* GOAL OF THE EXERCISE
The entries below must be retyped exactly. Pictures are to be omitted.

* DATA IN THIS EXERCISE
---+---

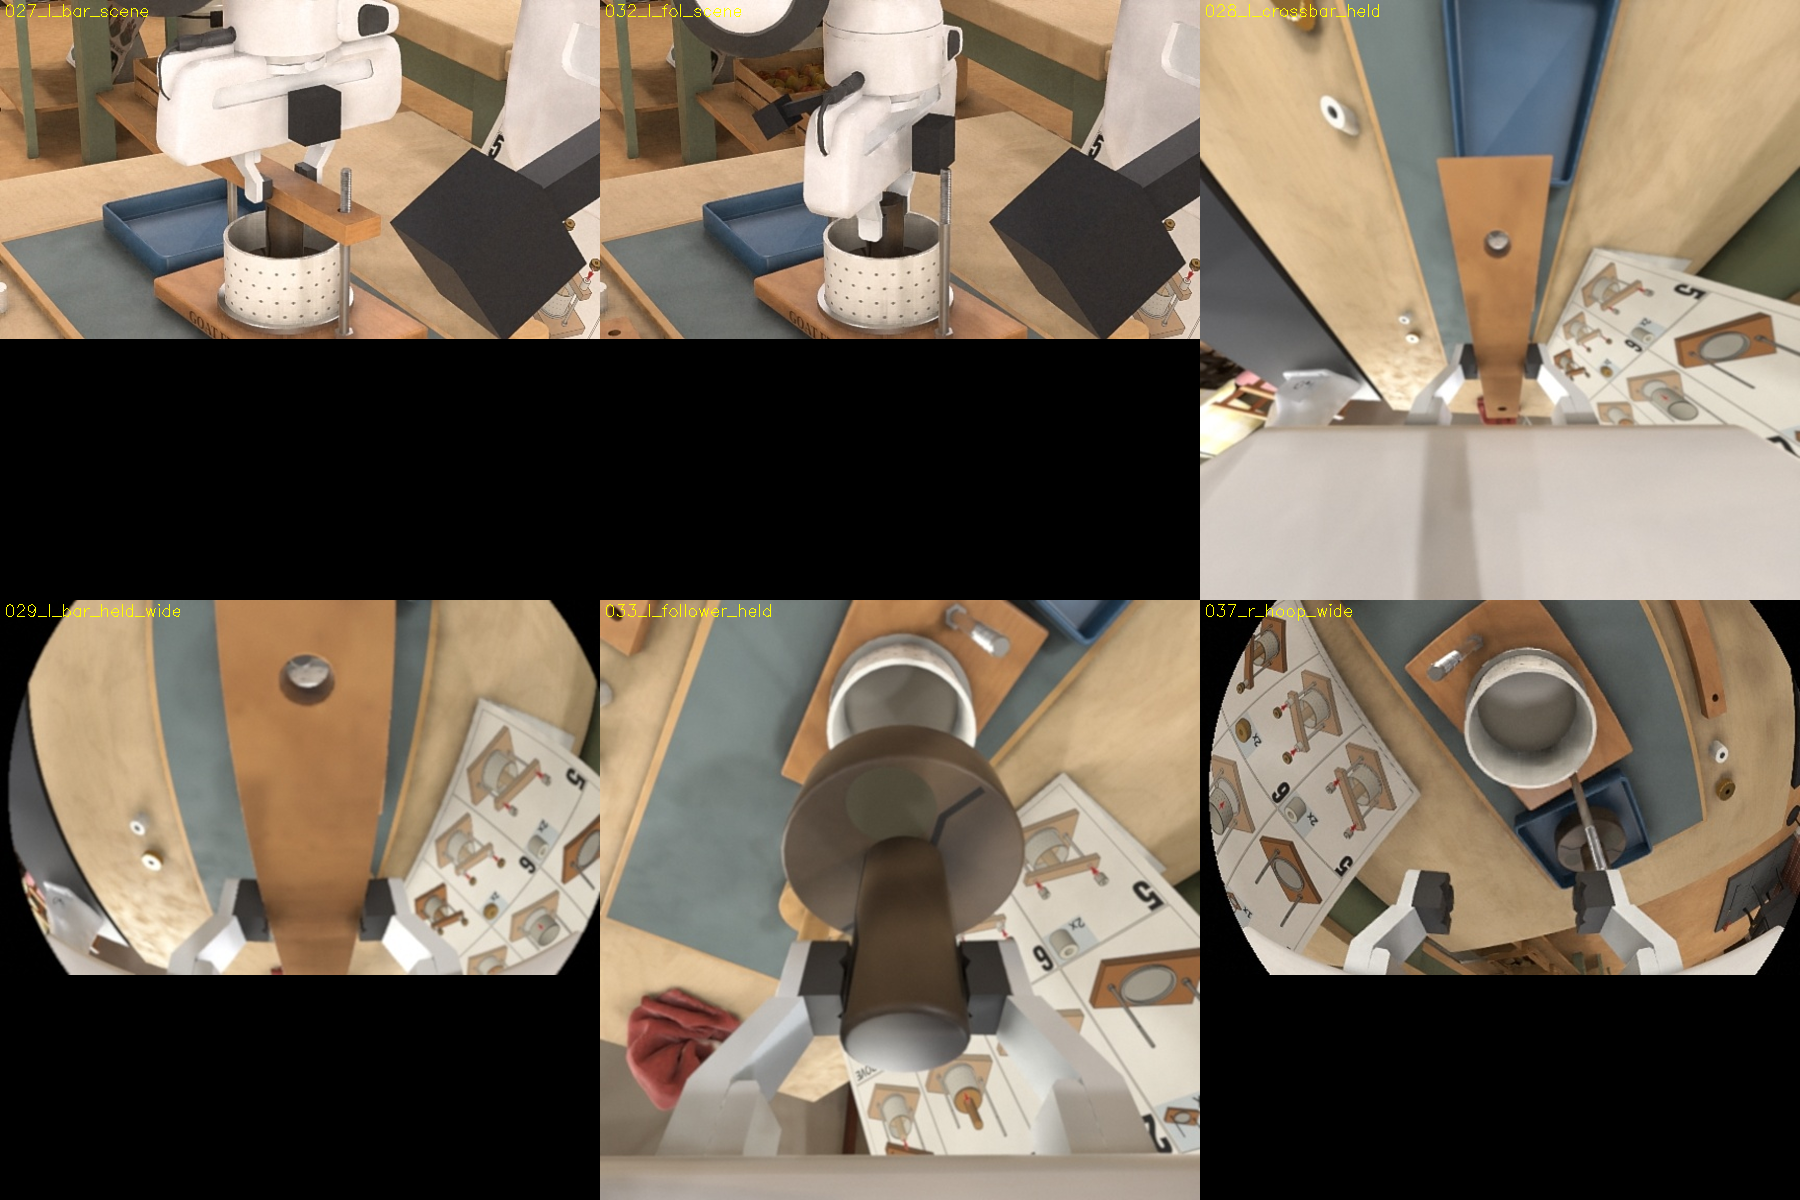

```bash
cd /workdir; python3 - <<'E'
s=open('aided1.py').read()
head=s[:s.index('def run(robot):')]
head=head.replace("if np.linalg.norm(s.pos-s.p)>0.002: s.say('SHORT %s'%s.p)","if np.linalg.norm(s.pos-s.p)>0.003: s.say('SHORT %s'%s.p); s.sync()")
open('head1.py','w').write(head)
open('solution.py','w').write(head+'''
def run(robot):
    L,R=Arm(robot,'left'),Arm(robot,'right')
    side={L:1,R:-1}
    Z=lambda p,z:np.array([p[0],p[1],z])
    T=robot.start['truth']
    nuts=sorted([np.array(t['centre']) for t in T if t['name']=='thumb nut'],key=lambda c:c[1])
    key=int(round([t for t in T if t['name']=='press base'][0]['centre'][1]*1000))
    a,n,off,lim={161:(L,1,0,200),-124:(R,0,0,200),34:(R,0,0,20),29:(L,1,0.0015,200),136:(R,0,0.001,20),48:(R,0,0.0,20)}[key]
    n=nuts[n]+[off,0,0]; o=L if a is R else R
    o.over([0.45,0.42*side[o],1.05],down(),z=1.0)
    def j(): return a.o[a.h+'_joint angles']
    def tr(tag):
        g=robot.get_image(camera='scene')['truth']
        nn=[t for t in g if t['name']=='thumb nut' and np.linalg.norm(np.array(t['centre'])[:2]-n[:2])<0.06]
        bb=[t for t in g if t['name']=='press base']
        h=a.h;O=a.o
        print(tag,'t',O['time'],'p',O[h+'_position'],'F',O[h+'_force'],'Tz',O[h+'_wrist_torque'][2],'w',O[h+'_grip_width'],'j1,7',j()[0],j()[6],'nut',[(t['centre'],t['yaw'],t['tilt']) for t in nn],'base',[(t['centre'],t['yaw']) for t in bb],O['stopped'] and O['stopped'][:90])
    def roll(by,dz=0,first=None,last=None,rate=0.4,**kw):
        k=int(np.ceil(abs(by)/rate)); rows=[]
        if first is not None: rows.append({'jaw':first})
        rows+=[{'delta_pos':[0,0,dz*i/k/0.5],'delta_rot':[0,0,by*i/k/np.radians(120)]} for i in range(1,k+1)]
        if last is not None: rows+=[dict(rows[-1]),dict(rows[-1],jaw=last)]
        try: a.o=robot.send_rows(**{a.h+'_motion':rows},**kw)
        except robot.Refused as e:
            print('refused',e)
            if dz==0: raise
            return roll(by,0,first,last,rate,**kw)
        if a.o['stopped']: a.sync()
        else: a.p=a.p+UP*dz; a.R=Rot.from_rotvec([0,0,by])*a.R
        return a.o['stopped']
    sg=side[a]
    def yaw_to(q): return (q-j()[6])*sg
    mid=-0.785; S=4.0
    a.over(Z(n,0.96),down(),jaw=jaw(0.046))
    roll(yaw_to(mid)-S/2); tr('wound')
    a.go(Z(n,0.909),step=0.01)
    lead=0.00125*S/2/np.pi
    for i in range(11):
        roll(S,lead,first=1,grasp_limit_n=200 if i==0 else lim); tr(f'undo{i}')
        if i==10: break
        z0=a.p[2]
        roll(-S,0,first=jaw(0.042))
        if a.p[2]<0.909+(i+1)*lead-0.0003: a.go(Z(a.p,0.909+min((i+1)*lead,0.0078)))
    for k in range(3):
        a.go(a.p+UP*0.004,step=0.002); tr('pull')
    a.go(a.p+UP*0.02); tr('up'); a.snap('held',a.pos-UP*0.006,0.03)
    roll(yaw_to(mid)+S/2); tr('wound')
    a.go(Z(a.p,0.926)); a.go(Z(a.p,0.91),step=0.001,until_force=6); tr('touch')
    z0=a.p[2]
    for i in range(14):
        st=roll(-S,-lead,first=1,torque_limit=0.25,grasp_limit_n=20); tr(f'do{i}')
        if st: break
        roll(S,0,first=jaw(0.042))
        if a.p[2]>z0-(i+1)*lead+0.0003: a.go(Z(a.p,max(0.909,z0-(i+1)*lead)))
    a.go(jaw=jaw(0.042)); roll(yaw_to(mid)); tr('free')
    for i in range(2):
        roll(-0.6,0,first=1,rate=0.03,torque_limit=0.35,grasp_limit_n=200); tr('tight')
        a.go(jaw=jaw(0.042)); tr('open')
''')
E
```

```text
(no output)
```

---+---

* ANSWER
```bash
cd /workdir; python3 - <<'E'
s=open('aided1.py').read()
head=s[:s.index('def run(robot):')]
head=head.replace("if np.linalg.norm(s.pos-s.p)>0.002: s.say('SHORT %s'%s.p)","if np.linalg.norm(s.pos-s.p)>0.003: s.say('SHORT %s'%s.p); s.sync()")
open('head1.py','w').write(head)
open('solution.py','w').write(head+'''
def run(robot):
    L,R=Arm(robot,'left'),Arm(robot,'right')
    side={L:1,R:-1}
    Z=lambda p,z:np.array([p[0],p[1],z])
    T=robot.start['truth']
    nuts=sorted([np.array(t['centre']) for t in T if t['name']=='thumb nut'],key=lambda c:c[1])
    key=int(round([t for t in T if t['name']=='press base'][0]['centre'][1]*1000))
    a,n,off,lim={161:(L,1,0,200),-124:(R,0,0,200),34:(R,0,0,20),29:(L,1,0.0015,200),136:(R,0,0.001,20),48:(R,0,0.0,20)}[key]
    n=nuts[n]+[off,0,0]; o=L if a is R else R
    o.over([0.45,0.42*side[o],1.05],down(),z=1.0)
    def j(): return a.o[a.h+'_joint angles']
    def tr(tag):
        g=robot.get_image(camera='scene')['truth']
        nn=[t for t in g if t['name']=='thumb nut' and np.linalg.norm(np.array(t['centre'])[:2]-n[:2])<0.06]
        bb=[t for t in g if t['name']=='press base']
        h=a.h;O=a.o
        print(tag,'t',O['time'],'p',O[h+'_position'],'F',O[h+'_force'],'Tz',O[h+'_wrist_torque'][2],'w',O[h+'_grip_width'],'j1,7',j()[0],j()[6],'nut',[(t['centre'],t['yaw'],t['tilt']) for t in nn],'base',[(t['centre'],t['yaw']) for t in bb],O['stopped'] and O['stopped'][:90])
    def roll(by,dz=0,first=None,last=None,rate=0.4,**kw):
        k=int(np.ceil(abs(by)/rate)); rows=[]
        if first is not None: rows.append({'jaw':first})
        rows+=[{'delta_pos':[0,0,dz*i/k/0.5],'delta_rot':[0,0,by*i/k/np.radians(120)]} for i in range(1,k+1)]
        if last is not None: rows+=[dict(rows[-1]),dict(rows[-1],jaw=last)]
        try: a.o=robot.send_rows(**{a.h+'_motion':rows},**kw)
        except robot.Refused as e:
            print('refused',e)
            if dz==0: raise
            return roll(by,0,first,last,rate,**kw)
        if a.o['stopped']: a.sync()
        else: a.p=a.p+UP*dz; a.R=Rot.from_rotvec([0,0,by])*a.R
        return a.o['stopped']
    sg=side[a]
    def yaw_to(q): return (q-j()[6])*sg
    mid=-0.785; S=4.0
    a.over(Z(n,0.96),down(),jaw=jaw(0.046))
    roll(yaw_to(mid)-S/2); tr('wound')
    a.go(Z(n,0.909),step=0.01)
    lead=0.00125*S/2/np.pi
    for i in range(11):
        roll(S,lead,first=1,grasp_limit_n=200 if i==0 else lim); tr(f'undo{i}')
        if i==10: break
        z0=a.p[2]
        roll(-S,0,first=jaw(0.042))
        if a.p[2]<0.909+(i+1)*lead-0.0003: a.go(Z(a.p,0.909+min((i+1)*lead,0.0078)))
    for k in range(3):
        a.go(a.p+UP*0.004,step=0.002); tr('pull')
    a.go(a.p+UP*0.02); tr('up'); a.snap('held',a.pos-UP*0.006,0.03)
    roll(yaw_to(mid)+S/2); tr('wound')
    a.go(Z(a.p,0.926)); a.go(Z(a.p,0.91),step=0.001,until_force=6); tr('touch')
    z0=a.p[2]
    for i in range(14):
        st=roll(-S,-lead,first=1,torque_limit=0.25,grasp_limit_n=20); tr(f'do{i}')
        if st: break
        roll(S,0,first=jaw(0.042))
        if a.p[2]>z0-(i+1)*lead+0.0003: a.go(Z(a.p,max(0.909,z0-(i+1)*lead)))
    a.go(jaw=jaw(0.042)); roll(yaw_to(mid)); tr('free')
    for i in range(2):
        roll(-0.6,0,first=1,rate=0.03,torque_limit=0.35,grasp_limit_n=200); tr('tight')
        a.go(jaw=jaw(0.042)); tr('open')
''')
E
```

```text
(no output)
```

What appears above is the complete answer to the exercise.